My dear Readers,
Lesson #1: Do not pray for faith building experiences unless you want your life to be turned upside down, inside out and made into a football game for the angels. :-)

I have seriously not had any inspiration for weaving words together for an entire week. I wrote letters. You should see them. No. You shouldn't. They're dreadful. Lol! I simply have not been in the right frame of mind. The last post I wrote I mentioned that I had prayed for faith and my world had been shaken. Every small thing I had secretly feared; every ill belief I had about myself, my life and the people in it... was thrown into my face. And it didn't end there: I was forced to take them into my shaking, disbelieving hands and decipher the truth about myself, my loved ones and God.
When I wrote that last post, God was not finished with the situation yet. I thought things had settled down.
Not. Doors were slammed shut and others were flung wide open. I had to take some steps that frightened me but when I had stepped in faith, the wilted drought of the past was turned into beautiful alive spring. My world is green again.
The best things that happened? I discovered that Jesse is even more amazing than I had thought. (He never fails to make me laugh... as in the above picture. :-)) I cannot tell you how grateful I am for him and his presence in my life. Another great thing: I have healed so much in the past few months. I am more sure of why I exist. I am more sure of God's love for me. I am able to better serve... and receive.
Not first in the sequence of events but a very big part of them was the death of a friend of mine. He was 24 years old. He was cleaning his gun and accidentally shot himself in the chest. It hit the online community very hard. I can't imagine what his family must be going through. Please pray for them.
http://www.news-journal.com/news/local/article_7995c1cb-811c-5173-bbfd-f70eac24080b.html
Ben's death made me realize how much I take for granted. My family. My friends. Jesse. The fact that I can, speak, play music, read, write, watch movies... learn. Breathe. Live. I worry about the stupidest things. Honestly! And this... well, it made me sit back and think about everything. What is important?
Next step in plan: I quit my DQ job. As much as I loved making the cakes and working creatively, the situation suddenly (and I mean, very suddenly) was not a healthy one. Michele advised me to move on and I did. I was scared. As usual. (Change!) But, once again, God's leading also became very clear and I knew in the very depths of my heart that it was time. And yes, you'd better believe that I will miss doing cakes. I really loved doing that. :-)

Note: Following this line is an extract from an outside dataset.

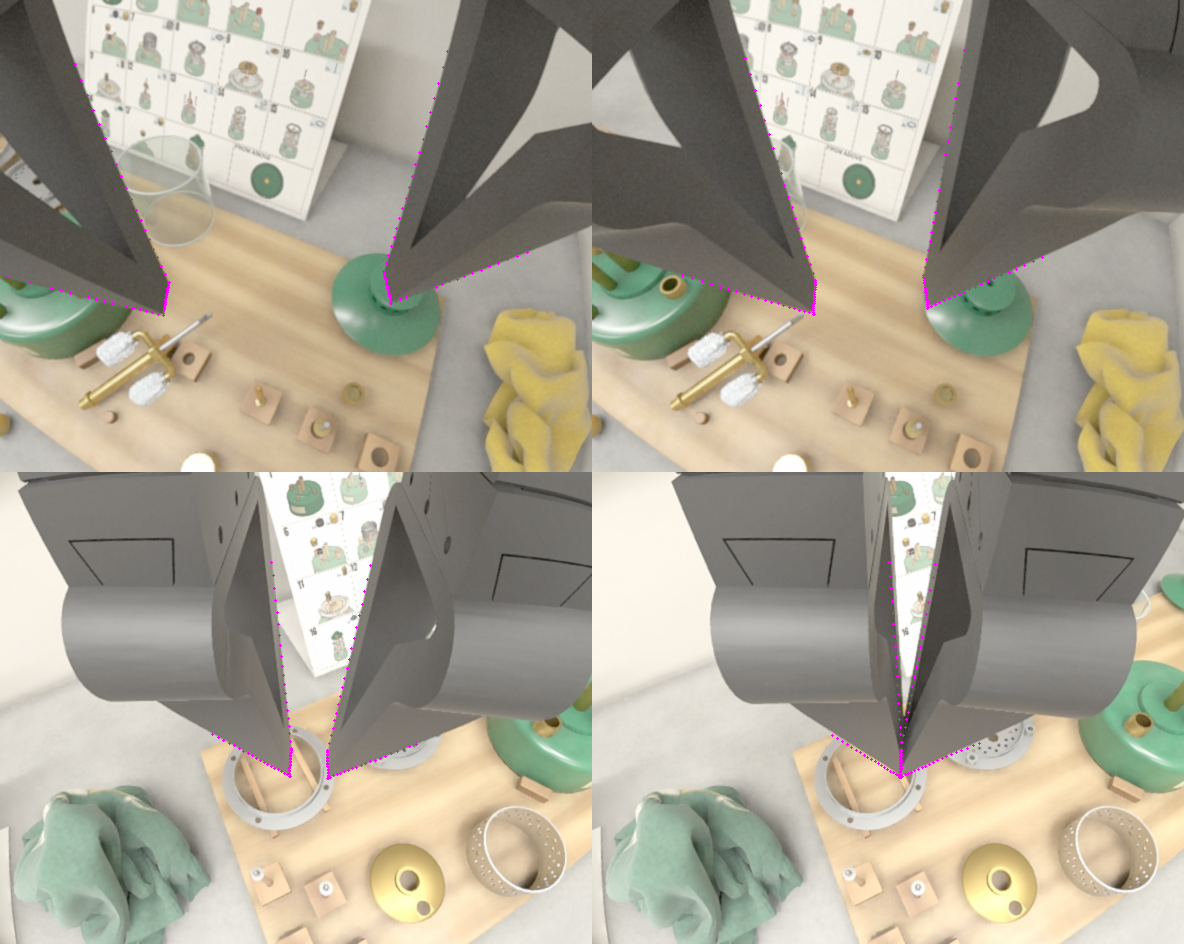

However, guess what? Another business in town hired me. I was called yesterday and my new job begins in a week and a half or so. I am truly excited. :-) It's at a Pharmasave and it's right on Main Street. I have become friends with the owner over the past few months as her daughter is in piano lessons. It's so nice to be able to enter a workforce on the strength of my own merit instead of accepting a favor from someone. (That being said, accepting favors have their own special place too.)
And THIS is what Jesse and I made for Valentine's Day. Michele made steak, potatoes and salad. Over all, it was a delightful meal. :-)
Mom's cheesecake recipe... drizzled chocolate chips, fresh raspberries and Lindt Dark Chocolate hearts... Does it get any better?!
And it's time for me to get on with my day. Oh yes! One more thing. Wedding plans are slowly taking shape. The official date is September 10th. I am working on guest lists and details and colors and who I want to be involved and who is going to be involved... wow. I love this. ;-)
Ya'll have an awesome day, wherever you are! Is anything new happening in your lives? What have you been watching lately? Reading? Writing? Planning?